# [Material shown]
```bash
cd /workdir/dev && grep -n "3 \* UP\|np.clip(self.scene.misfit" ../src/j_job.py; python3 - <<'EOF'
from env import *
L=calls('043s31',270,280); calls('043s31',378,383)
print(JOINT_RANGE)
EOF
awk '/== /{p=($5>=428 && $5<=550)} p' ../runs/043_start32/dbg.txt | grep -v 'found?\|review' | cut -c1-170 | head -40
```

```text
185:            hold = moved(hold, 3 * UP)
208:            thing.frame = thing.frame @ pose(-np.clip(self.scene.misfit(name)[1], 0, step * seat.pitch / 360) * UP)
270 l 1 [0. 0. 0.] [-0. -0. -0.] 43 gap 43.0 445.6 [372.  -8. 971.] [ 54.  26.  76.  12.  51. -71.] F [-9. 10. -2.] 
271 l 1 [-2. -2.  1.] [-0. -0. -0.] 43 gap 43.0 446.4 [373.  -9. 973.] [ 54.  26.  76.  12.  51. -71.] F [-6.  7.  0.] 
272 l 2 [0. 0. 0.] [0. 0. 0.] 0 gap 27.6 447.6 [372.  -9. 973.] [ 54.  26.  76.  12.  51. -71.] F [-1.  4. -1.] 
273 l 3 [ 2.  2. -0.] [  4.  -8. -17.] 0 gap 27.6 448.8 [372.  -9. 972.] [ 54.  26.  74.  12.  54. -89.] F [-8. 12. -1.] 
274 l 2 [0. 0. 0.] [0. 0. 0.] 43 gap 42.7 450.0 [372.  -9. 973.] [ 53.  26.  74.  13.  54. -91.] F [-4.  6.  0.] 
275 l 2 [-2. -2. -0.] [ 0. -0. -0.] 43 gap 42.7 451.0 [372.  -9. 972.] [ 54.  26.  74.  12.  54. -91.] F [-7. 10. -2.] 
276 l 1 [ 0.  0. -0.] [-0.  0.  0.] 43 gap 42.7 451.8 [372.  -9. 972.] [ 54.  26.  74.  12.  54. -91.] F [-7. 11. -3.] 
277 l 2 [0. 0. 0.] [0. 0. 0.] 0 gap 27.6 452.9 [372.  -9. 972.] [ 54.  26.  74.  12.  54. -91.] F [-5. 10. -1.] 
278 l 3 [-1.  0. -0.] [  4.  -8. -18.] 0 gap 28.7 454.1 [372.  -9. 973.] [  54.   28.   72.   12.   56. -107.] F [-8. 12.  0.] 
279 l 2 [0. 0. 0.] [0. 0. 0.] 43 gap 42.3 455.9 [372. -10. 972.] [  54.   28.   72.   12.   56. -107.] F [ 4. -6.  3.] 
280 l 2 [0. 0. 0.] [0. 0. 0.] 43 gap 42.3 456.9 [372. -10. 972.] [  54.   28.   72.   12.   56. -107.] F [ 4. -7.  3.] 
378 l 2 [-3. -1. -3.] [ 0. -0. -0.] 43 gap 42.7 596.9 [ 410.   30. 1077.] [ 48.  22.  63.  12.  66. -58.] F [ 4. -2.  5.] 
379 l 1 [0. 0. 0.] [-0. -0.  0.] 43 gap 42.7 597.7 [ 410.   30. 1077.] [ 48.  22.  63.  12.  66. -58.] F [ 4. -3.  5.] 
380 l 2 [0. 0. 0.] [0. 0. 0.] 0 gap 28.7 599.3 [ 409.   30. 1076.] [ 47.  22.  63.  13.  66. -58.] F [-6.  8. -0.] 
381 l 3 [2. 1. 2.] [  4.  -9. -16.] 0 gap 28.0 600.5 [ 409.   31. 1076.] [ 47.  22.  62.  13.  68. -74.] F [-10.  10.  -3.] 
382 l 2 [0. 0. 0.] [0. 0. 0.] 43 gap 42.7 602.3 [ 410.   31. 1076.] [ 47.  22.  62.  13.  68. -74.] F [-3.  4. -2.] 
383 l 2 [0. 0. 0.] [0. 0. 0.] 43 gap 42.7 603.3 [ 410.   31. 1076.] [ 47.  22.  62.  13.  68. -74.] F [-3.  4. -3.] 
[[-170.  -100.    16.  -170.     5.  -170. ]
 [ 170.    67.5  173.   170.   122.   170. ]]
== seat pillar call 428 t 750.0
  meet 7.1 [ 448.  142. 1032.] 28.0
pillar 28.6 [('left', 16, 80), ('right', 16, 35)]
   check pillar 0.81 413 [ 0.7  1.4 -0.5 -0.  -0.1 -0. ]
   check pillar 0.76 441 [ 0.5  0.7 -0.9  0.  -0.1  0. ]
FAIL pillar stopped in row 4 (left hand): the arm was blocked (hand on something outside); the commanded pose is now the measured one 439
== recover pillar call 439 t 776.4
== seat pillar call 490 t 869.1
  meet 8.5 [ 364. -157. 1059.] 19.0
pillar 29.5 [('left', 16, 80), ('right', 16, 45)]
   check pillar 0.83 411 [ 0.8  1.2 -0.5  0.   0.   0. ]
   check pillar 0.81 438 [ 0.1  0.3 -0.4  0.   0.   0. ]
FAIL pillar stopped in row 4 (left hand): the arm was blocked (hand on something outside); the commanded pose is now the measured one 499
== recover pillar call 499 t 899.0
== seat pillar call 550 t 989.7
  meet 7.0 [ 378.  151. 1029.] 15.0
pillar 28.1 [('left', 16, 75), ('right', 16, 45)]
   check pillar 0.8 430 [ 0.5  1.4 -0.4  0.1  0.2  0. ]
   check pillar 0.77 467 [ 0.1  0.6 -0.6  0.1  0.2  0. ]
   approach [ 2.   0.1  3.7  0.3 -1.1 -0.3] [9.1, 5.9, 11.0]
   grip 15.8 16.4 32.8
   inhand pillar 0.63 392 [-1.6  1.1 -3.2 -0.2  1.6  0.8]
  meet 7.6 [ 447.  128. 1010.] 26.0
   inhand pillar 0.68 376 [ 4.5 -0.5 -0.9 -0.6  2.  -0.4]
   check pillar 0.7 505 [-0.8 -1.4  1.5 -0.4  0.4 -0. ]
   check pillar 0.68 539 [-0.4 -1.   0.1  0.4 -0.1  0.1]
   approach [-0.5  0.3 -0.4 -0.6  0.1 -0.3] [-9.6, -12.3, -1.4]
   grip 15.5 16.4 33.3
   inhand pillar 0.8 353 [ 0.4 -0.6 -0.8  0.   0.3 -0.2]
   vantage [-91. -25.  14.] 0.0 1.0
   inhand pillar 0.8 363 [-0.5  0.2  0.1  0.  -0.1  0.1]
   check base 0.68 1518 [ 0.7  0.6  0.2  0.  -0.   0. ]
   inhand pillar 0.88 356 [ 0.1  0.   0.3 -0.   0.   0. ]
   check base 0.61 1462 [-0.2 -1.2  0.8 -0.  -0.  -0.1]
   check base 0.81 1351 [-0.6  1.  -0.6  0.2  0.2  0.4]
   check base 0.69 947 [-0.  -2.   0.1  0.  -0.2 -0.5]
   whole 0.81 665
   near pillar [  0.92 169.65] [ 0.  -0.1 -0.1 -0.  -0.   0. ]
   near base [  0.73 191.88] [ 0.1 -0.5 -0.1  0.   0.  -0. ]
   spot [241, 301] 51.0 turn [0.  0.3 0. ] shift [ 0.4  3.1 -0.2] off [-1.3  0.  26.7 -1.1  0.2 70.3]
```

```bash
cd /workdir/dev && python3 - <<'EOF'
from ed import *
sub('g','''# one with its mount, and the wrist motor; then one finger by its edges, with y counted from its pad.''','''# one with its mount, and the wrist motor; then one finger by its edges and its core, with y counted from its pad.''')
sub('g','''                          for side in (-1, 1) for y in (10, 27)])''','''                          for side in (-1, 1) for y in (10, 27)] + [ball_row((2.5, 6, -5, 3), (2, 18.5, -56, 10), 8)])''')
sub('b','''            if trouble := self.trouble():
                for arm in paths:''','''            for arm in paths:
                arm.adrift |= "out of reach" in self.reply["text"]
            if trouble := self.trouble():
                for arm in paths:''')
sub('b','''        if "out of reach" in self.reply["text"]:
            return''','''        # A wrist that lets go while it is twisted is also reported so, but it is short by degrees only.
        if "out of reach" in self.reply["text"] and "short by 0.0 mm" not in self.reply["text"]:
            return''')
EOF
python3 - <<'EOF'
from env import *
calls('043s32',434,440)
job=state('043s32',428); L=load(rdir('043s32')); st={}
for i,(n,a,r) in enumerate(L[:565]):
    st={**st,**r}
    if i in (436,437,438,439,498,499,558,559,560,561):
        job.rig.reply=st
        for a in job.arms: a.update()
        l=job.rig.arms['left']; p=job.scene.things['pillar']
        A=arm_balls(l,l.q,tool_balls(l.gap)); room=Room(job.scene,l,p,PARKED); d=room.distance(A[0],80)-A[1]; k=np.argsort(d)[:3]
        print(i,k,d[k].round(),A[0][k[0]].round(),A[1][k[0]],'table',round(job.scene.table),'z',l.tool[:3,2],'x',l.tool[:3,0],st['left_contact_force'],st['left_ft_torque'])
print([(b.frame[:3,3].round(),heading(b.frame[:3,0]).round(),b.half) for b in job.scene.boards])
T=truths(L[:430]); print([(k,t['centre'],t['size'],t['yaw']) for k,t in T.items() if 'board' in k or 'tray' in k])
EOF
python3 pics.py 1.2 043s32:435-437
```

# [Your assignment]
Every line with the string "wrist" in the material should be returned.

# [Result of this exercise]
sub('g','''# one with its mount, and the wrist motor; then one finger by its edges, with y counted from its pad.''','''# one with its mount, and the wrist motor; then one finger by its edges and its core, with y counted from its pad.''')
            return''','''        # A wrist that lets go while it is twisted is also reported so, but it is short by degrees only.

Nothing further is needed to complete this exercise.